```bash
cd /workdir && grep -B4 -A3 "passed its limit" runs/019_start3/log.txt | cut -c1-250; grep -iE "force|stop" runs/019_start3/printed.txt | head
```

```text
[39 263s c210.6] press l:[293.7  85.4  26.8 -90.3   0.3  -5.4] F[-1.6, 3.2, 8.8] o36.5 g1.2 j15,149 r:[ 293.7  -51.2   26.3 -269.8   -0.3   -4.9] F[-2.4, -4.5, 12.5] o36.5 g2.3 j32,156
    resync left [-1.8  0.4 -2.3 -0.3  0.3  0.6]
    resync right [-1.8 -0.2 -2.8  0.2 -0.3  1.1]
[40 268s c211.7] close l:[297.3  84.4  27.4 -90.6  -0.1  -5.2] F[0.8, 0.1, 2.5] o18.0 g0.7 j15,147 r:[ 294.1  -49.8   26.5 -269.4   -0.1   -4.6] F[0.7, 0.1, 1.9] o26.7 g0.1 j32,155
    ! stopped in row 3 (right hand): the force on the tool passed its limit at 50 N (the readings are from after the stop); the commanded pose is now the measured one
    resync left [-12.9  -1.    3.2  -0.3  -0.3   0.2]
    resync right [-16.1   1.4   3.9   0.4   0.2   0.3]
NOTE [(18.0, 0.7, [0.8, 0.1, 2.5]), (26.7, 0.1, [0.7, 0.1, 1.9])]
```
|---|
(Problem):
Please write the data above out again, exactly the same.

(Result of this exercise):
```bash
cd /workdir && grep -B4 -A3 "passed its limit" runs/019_start3/log.txt | cut -c1-250; grep -iE "force|stop" runs/019_start3/printed.txt | head
```

```text
[39 263s c210.6] press l:[293.7  85.4  26.8 -90.3   0.3  -5.4] F[-1.6, 3.2, 8.8] o36.5 g1.2 j15,149 r:[ 293.7  -51.2   26.3 -269.8   -0.3   -4.9] F[-2.4, -4.5, 12.5] o36.5 g2.3 j32,156
    resync left [-1.8  0.4 -2.3 -0.3  0.3  0.6]
    resync right [-1.8 -0.2 -2.8  0.2 -0.3  1.1]
[40 268s c211.7] close l:[297.3  84.4  27.4 -90.6  -0.1  -5.2] F[0.8, 0.1, 2.5] o18.0 g0.7 j15,147 r:[ 294.1  -49.8   26.5 -269.4   -0.1   -4.6] F[0.7, 0.1, 1.9] o26.7 g0.1 j32,155
    ! stopped in row 3 (right hand): the force on the tool passed its limit at 50 N (the readings are from after the stop); the commanded pose is now the measured one
    resync left [-12.9  -1.    3.2  -0.3  -0.3   0.2]
    resync right [-16.1   1.4   3.9   0.4   0.2   0.3]
NOTE [(18.0, 0.7, [0.8, 0.1, 2.5]), (26.7, 0.1, [0.7, 0.1, 1.9])]
```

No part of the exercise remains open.